Shall I confess that, in my humble opinion, and in spite of the contrary judgment of several American historians, Washington was probably right. The quarrel between Hamilton and Jefferson is undoubtedly of considerable importance in the history of political parties in the United States. I am not so certain that it exerted so tremendous an influence on the destinies of the nation. Whatever may have been the ambitious schemes of Hamilton, the theoretical preferences of John Adams, it is difficult to see how any one could have succeeded at that time in establishing overnight an hereditary monarchy in the United States. Such a "coup d'état" is always a possibility in the old countries of Europe, all of them more or less centralized and controlled from a national capital; but in 1793 there was no national capital in America, loyalty to the Federal Government was scarcely nascent, citizens had not been accustomed to look to Congress for bounties, assistance, and subsidies. The vastness of the country would have offered insuperable obstacles, even to the genius of a Bonaparte. No real danger existed because, as Montesquieu would have said, a monarchy was not in the nature of things, and both Hamilton and Jefferson would have realized it, if they had not been caught in the maelstrom of political and personal passions.
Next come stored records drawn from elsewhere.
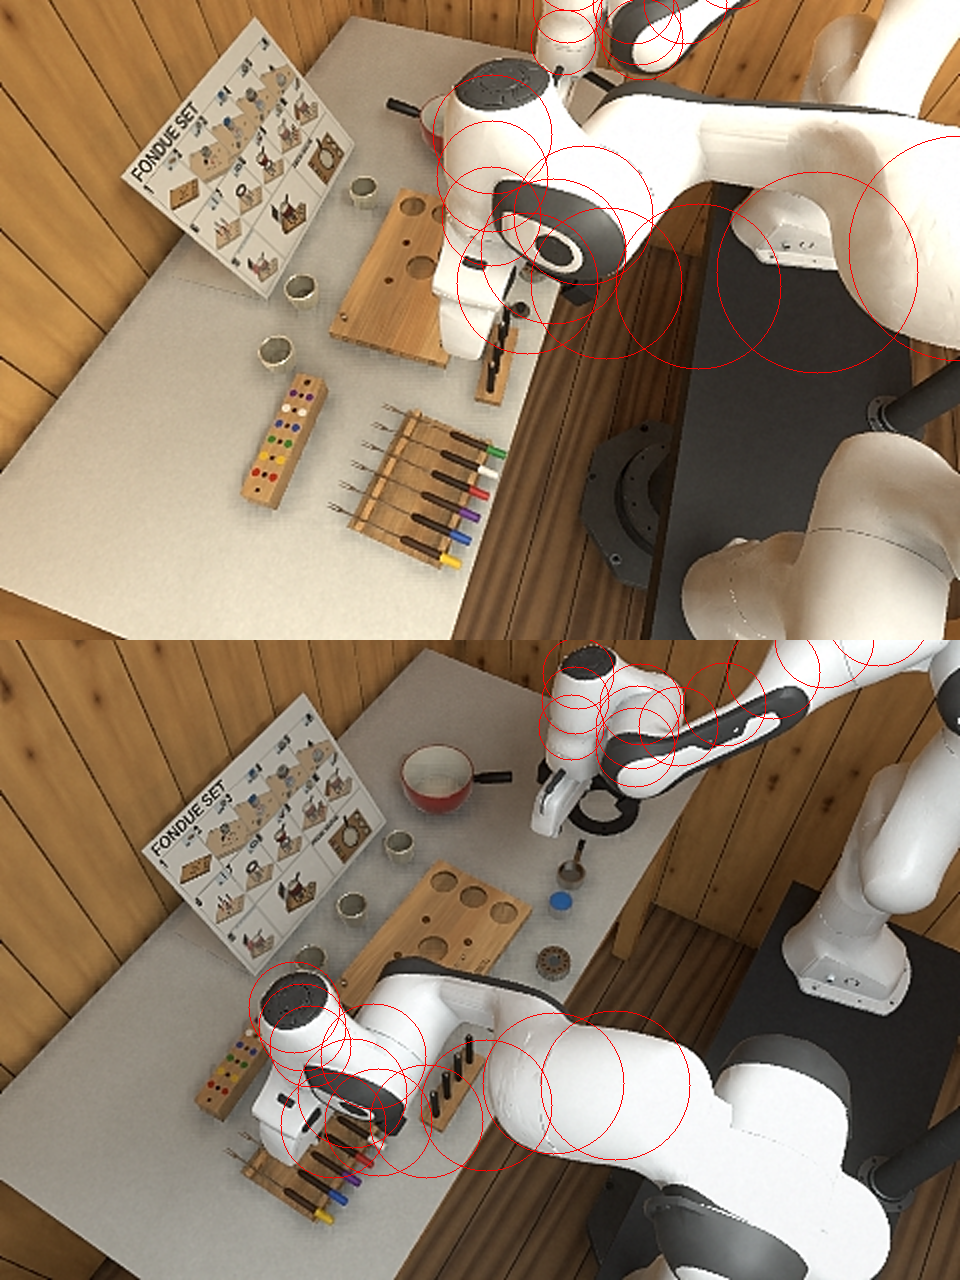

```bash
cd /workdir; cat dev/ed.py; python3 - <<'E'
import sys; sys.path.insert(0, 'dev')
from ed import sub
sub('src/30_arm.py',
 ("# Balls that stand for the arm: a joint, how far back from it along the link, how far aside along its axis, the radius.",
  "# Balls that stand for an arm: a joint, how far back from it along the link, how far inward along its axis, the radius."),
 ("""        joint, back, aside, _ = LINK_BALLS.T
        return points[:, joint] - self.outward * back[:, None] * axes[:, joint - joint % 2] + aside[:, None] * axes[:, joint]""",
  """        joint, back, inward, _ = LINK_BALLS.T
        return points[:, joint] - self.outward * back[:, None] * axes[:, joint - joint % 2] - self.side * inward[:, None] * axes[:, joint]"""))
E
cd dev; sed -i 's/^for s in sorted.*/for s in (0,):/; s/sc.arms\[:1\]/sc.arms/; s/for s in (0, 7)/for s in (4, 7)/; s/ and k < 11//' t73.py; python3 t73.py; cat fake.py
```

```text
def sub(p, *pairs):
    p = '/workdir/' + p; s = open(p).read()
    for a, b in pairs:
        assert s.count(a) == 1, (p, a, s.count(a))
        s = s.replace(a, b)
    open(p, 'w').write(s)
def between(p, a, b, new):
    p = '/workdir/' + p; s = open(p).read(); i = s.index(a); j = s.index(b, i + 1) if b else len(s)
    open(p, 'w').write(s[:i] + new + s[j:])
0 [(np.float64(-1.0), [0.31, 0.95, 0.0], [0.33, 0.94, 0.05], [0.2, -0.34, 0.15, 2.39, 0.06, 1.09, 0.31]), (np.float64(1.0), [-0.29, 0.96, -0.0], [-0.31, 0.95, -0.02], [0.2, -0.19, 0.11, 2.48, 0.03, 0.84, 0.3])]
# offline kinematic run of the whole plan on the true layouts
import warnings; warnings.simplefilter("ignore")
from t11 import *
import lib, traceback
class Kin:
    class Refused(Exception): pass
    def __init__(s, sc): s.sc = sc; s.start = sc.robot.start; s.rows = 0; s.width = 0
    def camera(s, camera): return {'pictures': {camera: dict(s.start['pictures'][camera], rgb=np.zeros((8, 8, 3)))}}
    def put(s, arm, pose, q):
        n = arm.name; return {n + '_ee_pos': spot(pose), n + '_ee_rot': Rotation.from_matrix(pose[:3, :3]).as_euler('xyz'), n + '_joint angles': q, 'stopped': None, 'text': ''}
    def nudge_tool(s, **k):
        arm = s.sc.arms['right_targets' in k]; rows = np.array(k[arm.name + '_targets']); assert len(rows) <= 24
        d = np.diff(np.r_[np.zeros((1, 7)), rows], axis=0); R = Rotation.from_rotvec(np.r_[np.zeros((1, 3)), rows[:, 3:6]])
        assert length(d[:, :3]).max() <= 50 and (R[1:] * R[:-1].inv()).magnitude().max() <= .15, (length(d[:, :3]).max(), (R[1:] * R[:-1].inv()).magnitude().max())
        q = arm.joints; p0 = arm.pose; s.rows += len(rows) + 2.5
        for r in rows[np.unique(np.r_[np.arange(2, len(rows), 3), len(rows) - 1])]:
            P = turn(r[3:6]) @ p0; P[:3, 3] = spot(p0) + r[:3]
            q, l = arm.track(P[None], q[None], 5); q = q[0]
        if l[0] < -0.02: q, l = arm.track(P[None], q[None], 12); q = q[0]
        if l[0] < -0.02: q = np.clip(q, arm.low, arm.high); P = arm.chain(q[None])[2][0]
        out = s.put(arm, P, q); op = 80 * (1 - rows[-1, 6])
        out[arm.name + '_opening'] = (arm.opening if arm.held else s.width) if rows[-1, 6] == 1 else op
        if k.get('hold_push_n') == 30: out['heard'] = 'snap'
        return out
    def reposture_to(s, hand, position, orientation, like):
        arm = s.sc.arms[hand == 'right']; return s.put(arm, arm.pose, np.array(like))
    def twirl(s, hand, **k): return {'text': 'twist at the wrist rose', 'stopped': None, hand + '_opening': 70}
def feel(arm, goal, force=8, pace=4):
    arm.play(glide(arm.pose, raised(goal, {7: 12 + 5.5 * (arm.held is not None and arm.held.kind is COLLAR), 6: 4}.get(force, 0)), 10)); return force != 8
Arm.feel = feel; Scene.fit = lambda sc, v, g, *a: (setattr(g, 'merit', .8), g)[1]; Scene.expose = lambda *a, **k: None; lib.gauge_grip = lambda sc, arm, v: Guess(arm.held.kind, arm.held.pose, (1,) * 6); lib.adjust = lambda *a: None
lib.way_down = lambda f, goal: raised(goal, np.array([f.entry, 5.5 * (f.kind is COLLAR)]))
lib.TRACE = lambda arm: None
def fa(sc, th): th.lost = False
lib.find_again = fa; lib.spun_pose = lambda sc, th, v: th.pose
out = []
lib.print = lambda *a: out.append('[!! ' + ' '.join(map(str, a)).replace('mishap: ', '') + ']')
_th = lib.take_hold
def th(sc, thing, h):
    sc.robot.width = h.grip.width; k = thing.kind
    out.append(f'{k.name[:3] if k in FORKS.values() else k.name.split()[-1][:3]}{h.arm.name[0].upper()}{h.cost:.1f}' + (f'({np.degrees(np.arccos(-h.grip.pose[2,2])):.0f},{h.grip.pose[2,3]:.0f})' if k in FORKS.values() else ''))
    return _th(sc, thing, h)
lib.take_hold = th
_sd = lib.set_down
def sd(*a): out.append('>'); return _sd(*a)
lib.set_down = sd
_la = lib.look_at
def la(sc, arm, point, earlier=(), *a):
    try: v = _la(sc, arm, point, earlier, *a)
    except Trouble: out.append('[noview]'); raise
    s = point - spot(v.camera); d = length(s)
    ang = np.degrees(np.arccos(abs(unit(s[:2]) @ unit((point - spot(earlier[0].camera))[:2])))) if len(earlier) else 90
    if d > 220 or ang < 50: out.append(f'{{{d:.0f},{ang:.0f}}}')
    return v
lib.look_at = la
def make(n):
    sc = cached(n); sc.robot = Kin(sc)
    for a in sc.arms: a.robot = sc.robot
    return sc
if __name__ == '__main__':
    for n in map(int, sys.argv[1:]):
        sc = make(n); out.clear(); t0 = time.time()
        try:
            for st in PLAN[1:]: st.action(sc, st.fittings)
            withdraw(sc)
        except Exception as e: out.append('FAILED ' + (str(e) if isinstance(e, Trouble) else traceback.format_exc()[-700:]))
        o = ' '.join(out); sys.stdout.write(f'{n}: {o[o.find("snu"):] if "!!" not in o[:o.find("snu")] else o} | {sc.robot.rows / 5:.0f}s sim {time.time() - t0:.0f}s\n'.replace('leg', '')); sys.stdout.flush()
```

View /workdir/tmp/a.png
When Jefferson left Mount Vernon, Washington was still undecided whether he would accept a second term, but Jefferson had determined that he would not stay in office any longer than he could help; and on November 8, he wrote to Humphreys to send all further communications not to him personally, but to the Secretary of State, by title and not by name. News of election was coming slowly, winter had already begun in the northern States. But the news that did arrive was reassuring and Jefferson was able to write on November 16, "the event has been generally in favor of republican, and against the aristocratical candidates." By the beginning of December, the reëlection of Washington being conceded, it appeared that the election of the Vice President "had been seized as a proper one for expressing the public sense on the doctrine of the monocrats." It was already apparent that Adams would be reëlected in spite of a strong vote against him, but Jefferson discounted the significance of the election and attributed it to "the strength of his personal worth and his services, rather than to the merits of his political creed."[262] It seemed that the anti-Federalists had gained control of the lower House and this was a most significant victory.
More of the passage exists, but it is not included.